Выпили все. Девчонки заели свою “краснуху” – чем осталось. Пацаны с достоинством и картинным благородством просто занюхали: кто носоглоткой, кто кожей руки, кто мануфактурой. Впрыск “свеженькой” привёл Анастаса к необходимости «прокусить смысл обстановки». Он обвёл всё вокруг взглядом и не бесконечно-бессмысленным, но алчущим и жаждущим. Видимо наибольший эффект в окончательном решении о происходящем произвела на него ёлка. Сосредоточившись на ней, он нечеловеческим усилием мозга пленил своим серым веществом эту скользкую суть, и она сдалась ему под стремительным напором его очнувшегося сознания. И Анастас ей овладел. Он совершенно защéлил глаза своей лисьей ухмылочкой и начал нещадно эксплуатировать так ловко пойманную им суть:
– Ну, чё Ермила! На день победы одной не обойдёшься. Это не по-нашенски, бля! Виноват, девки. Но день-то! А?! Ты давай Ермила… Сколь притаранил?

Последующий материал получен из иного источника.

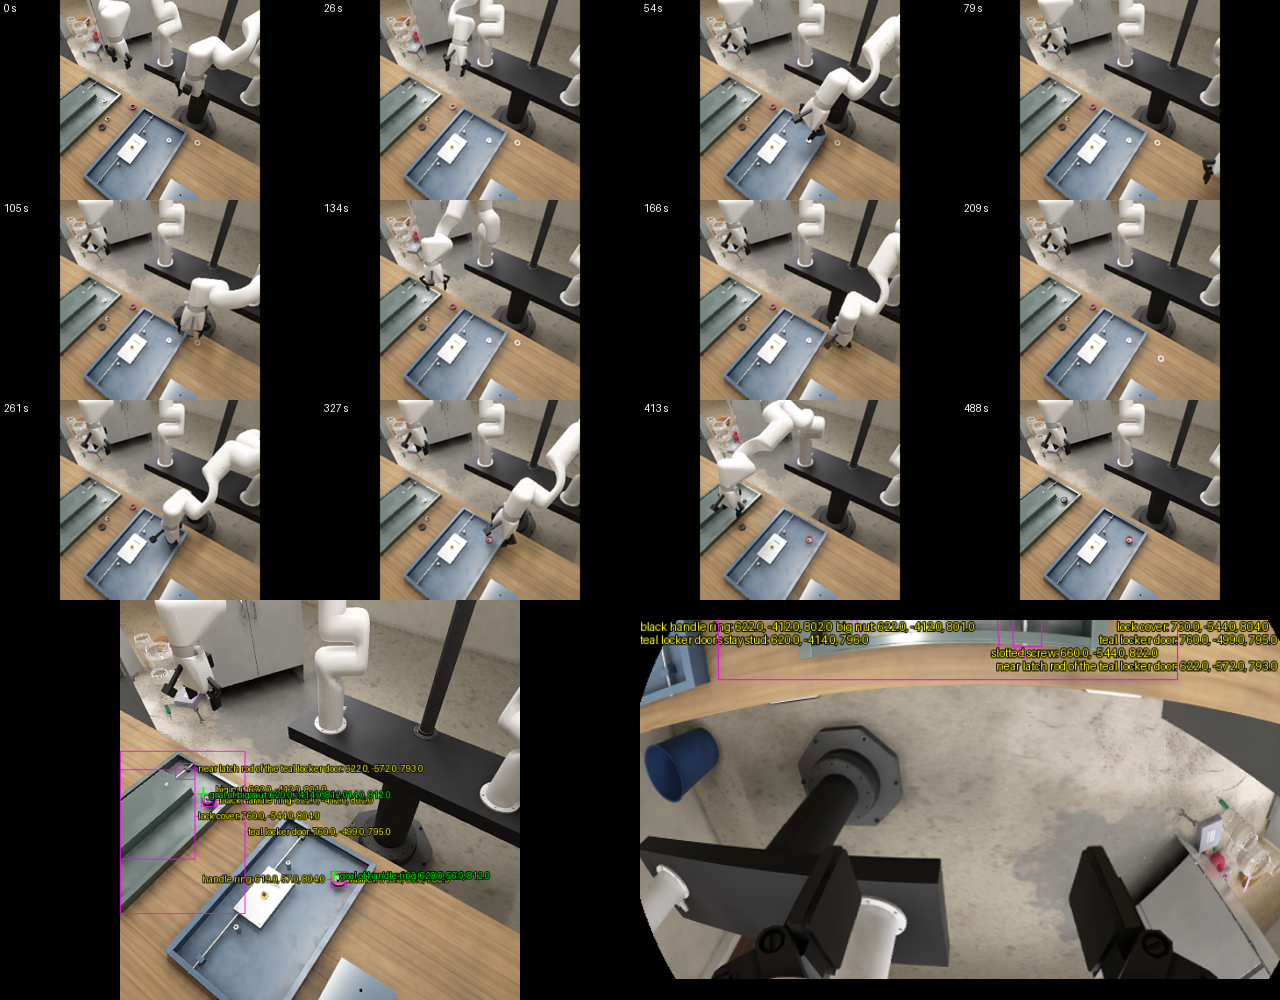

На день победы-то. – Анастас оскалил острые зубки. Он даже сделал попытку забацать чечётку с засунутыми в карманы руками. Правда, мощности его пытливого ума не хватило для того, чтобы подключить к руководству движениями ещё и локте-ноги. Анастаса повело вперёд и вправо, и лишь своевременное участие рук Любы слева, надёжно приканатило тело Анастаса к стойкому борту её когтистого, но дружественного бедра. Танец явно не удался, но поставленный вопрос требовал ответа. Поэтому школяры подпряглись ожиданием ясности и окончательности в понимании ситуации.
– Думаю, что твоя следующая остановка в «будуаре» и до нового года дотянет… причём старого, – разбавил безвкусную паузу Той, обращаясь к Анастасу.
– А ты Той не сбивай Ерм… икк. Он к праз… икк… паб… ххикк… бл… шёл… икк, – Анастас вновь начал активно убывать в направлении безмятежного отсутствующего присутствия. Пойманная им суть явно увернулась от него и перестала его интересовать; актуальным оставалось лишь выяснение того, “заряжен” Ермила ещё чем-то из спиртного и если нет, то и…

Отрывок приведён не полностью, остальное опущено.